A esta carrera la eligió hace 20 años, cuando solo eran siete las mujeres en la Unidad. Hoy los números son mucho más auspiciosos y la mujer se encuentra en todos los ámbitos del quehacer cotidiano de la Fuerza, ya sea como soldado voluntaria trabajando a la par de sus compañeros varones, como suboficial jefa de Grupo o encargada de Unidad; como oficial jefa de una Sección de Infantería mecanizada, levantando puentes o como jefa de distintos organismos, sin olvidar su participación en las Operaciones Militares de Paz o en la Operaciones de Protección Civil.
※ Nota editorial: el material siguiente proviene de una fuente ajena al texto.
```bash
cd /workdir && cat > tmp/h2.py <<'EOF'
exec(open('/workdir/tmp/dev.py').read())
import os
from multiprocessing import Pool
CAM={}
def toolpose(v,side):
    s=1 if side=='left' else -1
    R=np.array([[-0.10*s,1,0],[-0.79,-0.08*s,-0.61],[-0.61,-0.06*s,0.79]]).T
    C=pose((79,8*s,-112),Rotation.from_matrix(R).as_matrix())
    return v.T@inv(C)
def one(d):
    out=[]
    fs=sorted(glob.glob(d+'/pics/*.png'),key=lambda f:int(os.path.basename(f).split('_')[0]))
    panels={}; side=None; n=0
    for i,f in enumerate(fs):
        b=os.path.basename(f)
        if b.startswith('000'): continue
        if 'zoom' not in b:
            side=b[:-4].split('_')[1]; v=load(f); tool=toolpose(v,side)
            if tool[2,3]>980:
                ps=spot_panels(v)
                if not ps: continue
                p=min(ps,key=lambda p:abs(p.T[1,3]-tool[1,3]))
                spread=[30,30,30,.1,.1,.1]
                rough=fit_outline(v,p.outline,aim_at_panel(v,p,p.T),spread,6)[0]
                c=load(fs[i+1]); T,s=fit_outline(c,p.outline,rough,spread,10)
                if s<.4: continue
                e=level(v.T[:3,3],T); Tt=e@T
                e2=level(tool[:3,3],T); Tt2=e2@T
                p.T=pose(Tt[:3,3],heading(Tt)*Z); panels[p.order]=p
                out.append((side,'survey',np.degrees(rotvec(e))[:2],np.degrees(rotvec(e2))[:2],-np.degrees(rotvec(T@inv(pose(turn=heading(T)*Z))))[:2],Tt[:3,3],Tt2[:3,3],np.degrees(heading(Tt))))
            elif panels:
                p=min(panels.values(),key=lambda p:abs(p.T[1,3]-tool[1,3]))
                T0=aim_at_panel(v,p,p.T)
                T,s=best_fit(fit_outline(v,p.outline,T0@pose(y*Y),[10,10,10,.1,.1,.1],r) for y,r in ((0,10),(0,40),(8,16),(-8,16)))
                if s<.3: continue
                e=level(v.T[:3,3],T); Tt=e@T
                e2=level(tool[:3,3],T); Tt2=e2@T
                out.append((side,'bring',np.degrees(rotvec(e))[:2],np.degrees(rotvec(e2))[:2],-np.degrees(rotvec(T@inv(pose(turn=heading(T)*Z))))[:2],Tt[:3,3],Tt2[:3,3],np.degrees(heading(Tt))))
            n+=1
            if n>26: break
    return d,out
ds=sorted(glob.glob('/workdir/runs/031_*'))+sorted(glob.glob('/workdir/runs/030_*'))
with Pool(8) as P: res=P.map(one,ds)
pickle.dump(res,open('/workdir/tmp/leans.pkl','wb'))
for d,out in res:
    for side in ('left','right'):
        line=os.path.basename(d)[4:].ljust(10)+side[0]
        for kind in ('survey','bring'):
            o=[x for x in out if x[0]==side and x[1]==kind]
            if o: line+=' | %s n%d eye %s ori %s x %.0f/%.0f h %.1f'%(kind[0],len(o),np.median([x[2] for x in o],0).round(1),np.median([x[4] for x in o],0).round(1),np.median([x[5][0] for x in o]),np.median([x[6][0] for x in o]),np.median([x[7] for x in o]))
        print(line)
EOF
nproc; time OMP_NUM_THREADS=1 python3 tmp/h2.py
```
—¿Cuál es tu objetivo profesional?

—A corto plazo estoy preparándome para participar nuevamente en una misión de paz. Si soy seleccionada viajaré nuevamente a Chipre en febrero del año próximo. Para ello perfeccioné mis estudios de idioma, realicé cursos que dicta la Organización de las Naciones Unidas, buscando siempre acrecentar mis conocimientos y servir de manera calificada.

—¿Qué te gusta hacer en tu tiempo libre?

—Mi tiempo libre lo dedico principalmente a mi hijo, que hoy tiene 11 años, lo acompaño en sus actividades deportivas y nos gusta compartir tiempo al aire libre. Seguramente me habrán visto corriendo maratones, remando en el río y también haciendo telas. Viajar y conocer lugares es algo que disfruto mucho, como así también aprovechar las actividades culturales que se ofrecen en la ciudad. Además, comparto mucho tiempo con mi familia y amigas.